5. The AFSI must ensure a rights-based approach to food security and nutrition, embracing inclusivity, transparency and civic participation also on definition of clear and measurable targets. Right-based processes and principles of mutual accountability considering the impact on marginalised groups – including women, youth, Indigenous Peoples – and smallholder farmers, must be front and centre of AFSI. Fair prices and wages for agriculture production as well as sustainable and territorial food systems and accessible financing should be considered rights, and not privileges, conferred onto low-income countries and farmers.

  1. The AFSI must align with and strengthen the UN Committee on World Food Security (CFS), as the multiplication of initiatives risks leading to the fragmentation of food governance. G7 members must recognize and support the CFS as the leading international, multi-actor, and intergovernmental policy platform on food security and nutrition, which can ensure quality analysis, independence, and democratic participation in decision-making processes on foodsystems.
  2. The G7 must improve international financial architecture and fiscal space for food security andnutrition by ensuring accessible adequate climate finance to smallholders; cancelling unjust and unsustainable debt to make fiscal space for critical health, climate, food systems transformation and SDGs investments by governments in the Global South; providing quality finance that avoids exacerbating debt crises, by increasing the share of grants instead of loans and by focusing on the provision of public finance for food systems transformation instead of relying on profit-driven private investment; ensuring a robust IDA21 replenishment; supporting tax revenue collection by LIC governments, and allocating sufficient SDRs for LICs.

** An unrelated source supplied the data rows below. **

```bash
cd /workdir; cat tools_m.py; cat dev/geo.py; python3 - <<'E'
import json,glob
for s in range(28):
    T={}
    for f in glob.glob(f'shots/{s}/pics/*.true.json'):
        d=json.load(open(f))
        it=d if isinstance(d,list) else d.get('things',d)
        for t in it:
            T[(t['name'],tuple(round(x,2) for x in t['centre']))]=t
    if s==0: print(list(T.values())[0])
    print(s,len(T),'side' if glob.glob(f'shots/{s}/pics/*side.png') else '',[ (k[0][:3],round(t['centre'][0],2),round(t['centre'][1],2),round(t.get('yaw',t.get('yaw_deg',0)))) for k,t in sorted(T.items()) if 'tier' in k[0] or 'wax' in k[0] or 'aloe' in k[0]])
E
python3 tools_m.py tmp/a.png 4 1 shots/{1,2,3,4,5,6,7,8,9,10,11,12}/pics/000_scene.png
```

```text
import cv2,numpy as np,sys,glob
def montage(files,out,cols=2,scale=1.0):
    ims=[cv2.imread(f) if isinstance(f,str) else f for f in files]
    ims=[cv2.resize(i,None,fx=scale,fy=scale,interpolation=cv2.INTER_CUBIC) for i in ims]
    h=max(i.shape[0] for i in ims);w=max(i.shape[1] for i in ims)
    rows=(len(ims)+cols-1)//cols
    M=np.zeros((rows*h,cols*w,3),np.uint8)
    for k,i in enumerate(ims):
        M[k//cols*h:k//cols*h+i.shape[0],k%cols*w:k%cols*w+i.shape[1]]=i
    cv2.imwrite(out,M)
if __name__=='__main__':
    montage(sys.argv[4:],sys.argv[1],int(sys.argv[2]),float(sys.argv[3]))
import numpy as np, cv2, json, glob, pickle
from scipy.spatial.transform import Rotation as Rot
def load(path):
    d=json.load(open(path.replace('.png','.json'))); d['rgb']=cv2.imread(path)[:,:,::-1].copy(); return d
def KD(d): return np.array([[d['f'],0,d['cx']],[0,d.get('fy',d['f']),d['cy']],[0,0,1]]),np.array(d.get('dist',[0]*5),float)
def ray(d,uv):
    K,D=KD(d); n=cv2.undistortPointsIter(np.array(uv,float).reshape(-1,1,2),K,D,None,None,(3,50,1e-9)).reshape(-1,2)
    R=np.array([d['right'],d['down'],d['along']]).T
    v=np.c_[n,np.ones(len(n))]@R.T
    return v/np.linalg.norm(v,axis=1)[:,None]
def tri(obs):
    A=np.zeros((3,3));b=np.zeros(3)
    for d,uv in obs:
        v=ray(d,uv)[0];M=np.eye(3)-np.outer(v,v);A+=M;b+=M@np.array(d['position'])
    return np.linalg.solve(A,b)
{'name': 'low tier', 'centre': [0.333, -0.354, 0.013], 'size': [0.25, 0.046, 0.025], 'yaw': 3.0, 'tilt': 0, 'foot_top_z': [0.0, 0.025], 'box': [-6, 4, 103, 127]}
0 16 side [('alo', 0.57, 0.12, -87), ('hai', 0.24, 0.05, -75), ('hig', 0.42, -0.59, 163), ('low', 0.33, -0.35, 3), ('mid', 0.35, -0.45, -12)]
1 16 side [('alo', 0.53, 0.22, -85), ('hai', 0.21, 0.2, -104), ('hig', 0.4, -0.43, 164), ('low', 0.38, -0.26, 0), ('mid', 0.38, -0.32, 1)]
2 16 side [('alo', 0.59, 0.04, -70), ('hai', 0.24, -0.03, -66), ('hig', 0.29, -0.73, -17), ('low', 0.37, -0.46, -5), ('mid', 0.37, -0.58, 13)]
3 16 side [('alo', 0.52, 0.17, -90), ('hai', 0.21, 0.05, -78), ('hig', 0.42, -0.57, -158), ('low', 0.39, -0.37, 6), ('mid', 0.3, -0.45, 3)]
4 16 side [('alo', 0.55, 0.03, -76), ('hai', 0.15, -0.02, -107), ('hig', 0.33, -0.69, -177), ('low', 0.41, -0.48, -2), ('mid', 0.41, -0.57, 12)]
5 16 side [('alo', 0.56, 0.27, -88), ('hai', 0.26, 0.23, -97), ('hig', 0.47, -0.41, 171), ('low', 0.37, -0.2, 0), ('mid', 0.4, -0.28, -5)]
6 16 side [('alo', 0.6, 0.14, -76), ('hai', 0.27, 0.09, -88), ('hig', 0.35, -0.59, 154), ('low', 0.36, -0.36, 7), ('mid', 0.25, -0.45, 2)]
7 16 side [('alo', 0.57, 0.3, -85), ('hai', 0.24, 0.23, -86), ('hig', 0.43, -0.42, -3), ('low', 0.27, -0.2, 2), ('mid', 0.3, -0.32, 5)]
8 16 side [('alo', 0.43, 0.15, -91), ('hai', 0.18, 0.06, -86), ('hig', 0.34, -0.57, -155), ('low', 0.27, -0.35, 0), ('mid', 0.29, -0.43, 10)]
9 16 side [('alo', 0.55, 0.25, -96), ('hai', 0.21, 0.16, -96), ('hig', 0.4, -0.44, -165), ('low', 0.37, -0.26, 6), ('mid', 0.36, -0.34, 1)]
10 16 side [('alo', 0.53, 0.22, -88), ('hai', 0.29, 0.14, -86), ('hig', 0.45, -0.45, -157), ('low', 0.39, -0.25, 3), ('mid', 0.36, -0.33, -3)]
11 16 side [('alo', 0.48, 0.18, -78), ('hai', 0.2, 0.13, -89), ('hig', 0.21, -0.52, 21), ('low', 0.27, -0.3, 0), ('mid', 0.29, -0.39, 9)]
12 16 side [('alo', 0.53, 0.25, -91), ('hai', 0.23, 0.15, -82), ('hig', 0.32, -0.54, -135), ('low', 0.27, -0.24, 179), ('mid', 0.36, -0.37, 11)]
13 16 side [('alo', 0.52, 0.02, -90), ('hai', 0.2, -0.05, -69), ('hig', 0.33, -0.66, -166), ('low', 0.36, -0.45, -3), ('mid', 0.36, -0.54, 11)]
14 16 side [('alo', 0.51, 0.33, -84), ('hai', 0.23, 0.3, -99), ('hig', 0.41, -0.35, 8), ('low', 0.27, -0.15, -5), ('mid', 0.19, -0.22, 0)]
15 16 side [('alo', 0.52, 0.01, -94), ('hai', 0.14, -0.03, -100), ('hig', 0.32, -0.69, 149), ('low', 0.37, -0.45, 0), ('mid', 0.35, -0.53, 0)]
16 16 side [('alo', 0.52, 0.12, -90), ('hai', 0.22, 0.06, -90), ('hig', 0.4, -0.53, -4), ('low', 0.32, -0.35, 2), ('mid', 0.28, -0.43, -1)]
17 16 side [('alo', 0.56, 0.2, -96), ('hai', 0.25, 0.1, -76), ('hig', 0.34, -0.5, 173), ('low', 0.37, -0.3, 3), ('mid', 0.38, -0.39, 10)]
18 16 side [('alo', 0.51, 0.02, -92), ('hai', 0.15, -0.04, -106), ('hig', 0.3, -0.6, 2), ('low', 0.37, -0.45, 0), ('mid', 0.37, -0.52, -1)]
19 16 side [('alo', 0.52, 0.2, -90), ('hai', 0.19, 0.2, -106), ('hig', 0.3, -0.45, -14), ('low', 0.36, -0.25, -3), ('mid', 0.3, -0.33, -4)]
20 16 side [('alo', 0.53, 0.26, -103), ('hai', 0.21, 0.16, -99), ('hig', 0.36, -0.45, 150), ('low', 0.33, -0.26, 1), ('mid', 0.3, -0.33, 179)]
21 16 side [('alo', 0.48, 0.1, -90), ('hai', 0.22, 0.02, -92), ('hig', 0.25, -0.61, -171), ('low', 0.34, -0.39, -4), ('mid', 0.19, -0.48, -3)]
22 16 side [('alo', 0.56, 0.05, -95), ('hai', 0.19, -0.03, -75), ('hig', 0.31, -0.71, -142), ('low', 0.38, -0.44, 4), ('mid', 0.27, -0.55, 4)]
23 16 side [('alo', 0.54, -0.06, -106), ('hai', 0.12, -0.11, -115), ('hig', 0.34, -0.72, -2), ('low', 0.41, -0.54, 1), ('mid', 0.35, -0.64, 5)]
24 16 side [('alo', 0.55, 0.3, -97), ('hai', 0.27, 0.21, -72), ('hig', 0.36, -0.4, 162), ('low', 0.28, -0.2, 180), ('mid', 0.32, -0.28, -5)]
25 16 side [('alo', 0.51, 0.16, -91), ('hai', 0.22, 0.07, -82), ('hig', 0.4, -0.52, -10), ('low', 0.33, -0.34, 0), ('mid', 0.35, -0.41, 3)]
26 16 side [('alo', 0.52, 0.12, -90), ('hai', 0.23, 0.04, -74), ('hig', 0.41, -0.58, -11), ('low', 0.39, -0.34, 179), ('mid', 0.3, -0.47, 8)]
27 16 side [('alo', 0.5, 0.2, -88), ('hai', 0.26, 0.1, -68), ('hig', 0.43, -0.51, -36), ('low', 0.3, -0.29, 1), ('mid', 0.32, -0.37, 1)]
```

  3. The PGII shouldn’t pave the way for the use of public funding to subsidise the private sector in infrastructure development. Major shortcomings in many similar initiatives are the lack of consultation with local communities – which increases the risk of displacement, human rights violations, and unfair & inadequate compensation – the risk that the choice of the infrastructures to be financed be influenced by private sector interests, and the danger of increasing the indebtedness of the host countries. In our vision, blended finance approaches and collaboration with the private sector should be replaced with support for public sector policies and accountable and transparent public sector financing.
  4. Initiatives aimed at improving access to seeds and improving soils health should enhance sustainable food systems through agroecology and privilege support to peasant seed systems and regenerative approaches to soil management.

In short, as called for in the C7 Communiqué, supporting democratic policy-making rooted in a human rights framework, redirecting trade agreements, market regulations and investments to support food justice, ensuring Policy Coherence for Development, sustaining the agroecology transition and resilient territorial food systems, supporting gender justice, preventing food crises and allocating and operationalising adequate resources for food crises should guide G7 policy and programme engagement.